Seeing an analyst hadn't cured Brant of Sylvia's ghost, but he had learned at least to accept what had happened, and above all, to accept himself as he was. No regrets, no more self-torment for Brant Newcomb. When something started to bug him, he had learned to bring it out into the open and think about it objectively. He had even learned to think about Sylvia without too much pain, too much guilt. Poor, damned, darling Syl! Did she know, wherever she was now, that by dying she'd made him forever hers?
And then, from Sylvia, Brant's thoughts veered unwillingly back to Eve Mason, and the present.
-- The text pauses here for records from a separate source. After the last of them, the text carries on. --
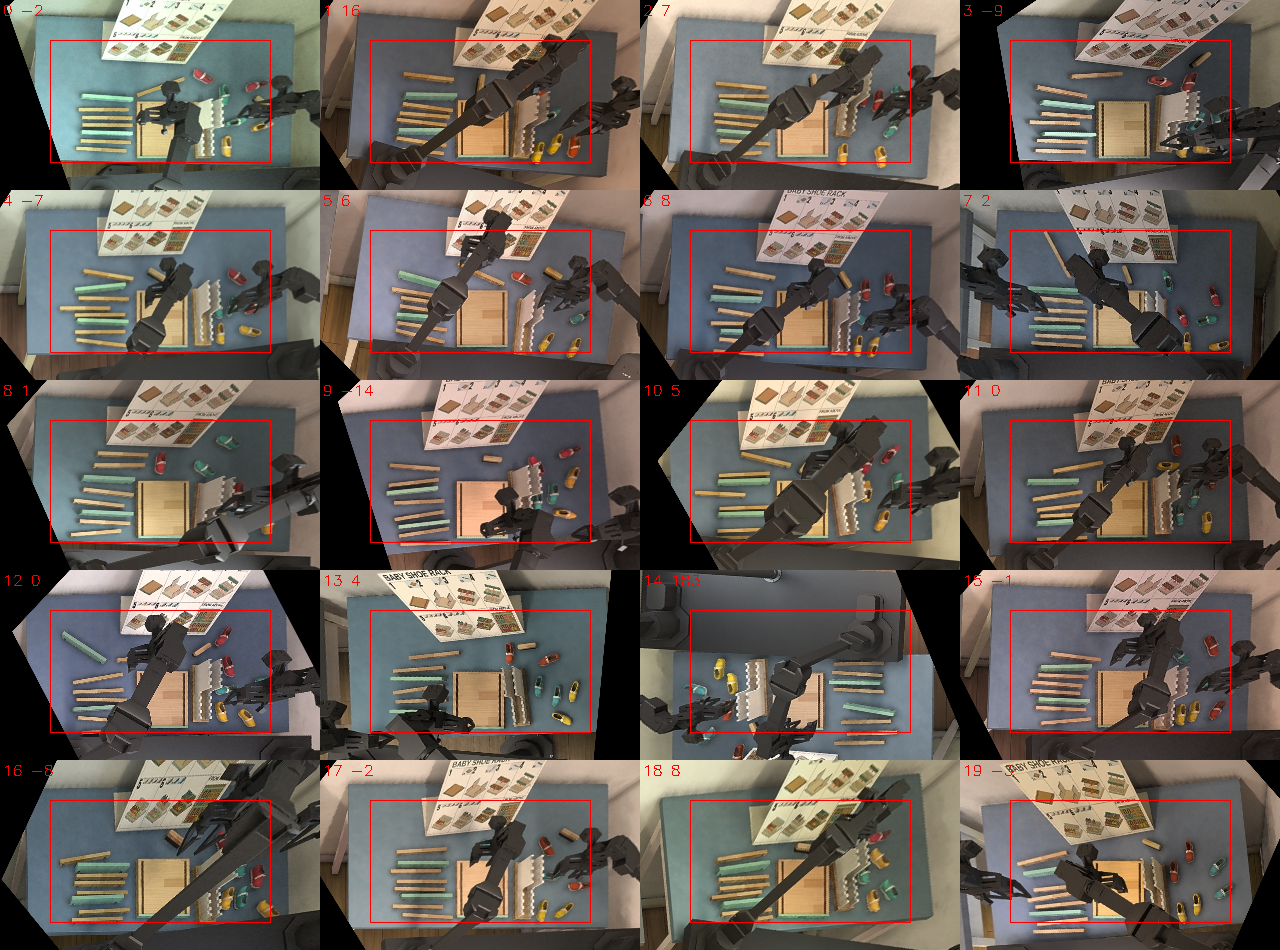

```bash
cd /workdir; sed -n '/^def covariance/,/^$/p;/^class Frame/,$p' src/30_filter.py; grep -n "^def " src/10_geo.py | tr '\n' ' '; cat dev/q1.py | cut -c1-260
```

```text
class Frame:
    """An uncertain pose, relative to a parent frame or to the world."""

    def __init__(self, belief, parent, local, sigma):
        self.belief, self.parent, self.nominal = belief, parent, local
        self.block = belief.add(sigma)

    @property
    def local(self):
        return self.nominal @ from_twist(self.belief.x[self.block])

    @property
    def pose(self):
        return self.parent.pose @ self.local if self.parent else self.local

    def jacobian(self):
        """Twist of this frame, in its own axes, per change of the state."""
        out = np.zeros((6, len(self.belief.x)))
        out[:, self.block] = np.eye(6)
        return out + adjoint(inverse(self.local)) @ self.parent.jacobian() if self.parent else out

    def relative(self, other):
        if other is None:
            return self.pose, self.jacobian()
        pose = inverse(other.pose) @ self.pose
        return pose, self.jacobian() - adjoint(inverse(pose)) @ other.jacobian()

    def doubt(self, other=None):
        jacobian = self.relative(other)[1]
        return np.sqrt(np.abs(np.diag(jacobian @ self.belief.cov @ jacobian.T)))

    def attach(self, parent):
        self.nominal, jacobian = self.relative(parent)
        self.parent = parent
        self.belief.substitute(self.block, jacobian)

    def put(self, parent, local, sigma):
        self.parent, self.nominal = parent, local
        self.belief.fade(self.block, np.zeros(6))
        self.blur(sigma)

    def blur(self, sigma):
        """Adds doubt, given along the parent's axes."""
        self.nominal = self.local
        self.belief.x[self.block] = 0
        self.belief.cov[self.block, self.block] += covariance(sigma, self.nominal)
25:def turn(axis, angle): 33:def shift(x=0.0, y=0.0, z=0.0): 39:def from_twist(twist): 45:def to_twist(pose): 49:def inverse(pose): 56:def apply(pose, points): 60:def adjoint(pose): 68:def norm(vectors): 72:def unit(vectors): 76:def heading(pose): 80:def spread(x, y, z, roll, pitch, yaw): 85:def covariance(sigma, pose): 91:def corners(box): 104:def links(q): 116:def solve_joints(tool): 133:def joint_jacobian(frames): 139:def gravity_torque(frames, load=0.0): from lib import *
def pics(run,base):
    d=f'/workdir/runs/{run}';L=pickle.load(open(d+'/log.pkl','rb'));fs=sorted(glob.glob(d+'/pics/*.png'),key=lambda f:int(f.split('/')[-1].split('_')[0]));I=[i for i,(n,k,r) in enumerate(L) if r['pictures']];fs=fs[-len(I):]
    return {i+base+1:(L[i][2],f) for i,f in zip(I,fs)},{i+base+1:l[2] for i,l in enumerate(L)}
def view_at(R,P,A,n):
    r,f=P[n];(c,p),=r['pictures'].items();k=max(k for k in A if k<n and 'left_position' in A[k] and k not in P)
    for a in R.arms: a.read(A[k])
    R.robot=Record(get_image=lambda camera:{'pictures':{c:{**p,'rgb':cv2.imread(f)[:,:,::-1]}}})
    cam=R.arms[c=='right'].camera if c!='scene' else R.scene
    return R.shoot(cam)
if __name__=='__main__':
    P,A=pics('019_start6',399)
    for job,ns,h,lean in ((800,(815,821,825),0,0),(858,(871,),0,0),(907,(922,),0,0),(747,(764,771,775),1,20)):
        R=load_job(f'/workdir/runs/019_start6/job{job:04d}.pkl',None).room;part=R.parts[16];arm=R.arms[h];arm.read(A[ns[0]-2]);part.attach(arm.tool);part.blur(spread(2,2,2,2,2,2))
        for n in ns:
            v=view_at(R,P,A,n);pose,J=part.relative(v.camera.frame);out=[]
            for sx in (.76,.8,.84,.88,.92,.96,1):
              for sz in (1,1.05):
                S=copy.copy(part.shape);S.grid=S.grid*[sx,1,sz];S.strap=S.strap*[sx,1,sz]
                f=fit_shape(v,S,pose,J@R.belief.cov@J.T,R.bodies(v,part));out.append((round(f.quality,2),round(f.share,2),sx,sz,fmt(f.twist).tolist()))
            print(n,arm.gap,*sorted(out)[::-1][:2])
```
She had hair that felt like Syl's, and something else about her— perhaps her pathetic, foolish, useless defiance—that nagged at his mind. She had made him want to put her down, to defeat her and degrade her, to show the stupid bitch that after all she wasn't really different from Francie. It continued to irk him that he hadn't succeeded. And he wasn't used to regretting anything he did, either, except for Syl
Brant lay awake thinking a long time before he was ready to sleep, and then he fell asleep peacefully and quickly, his mind emptied of thought, decisions made.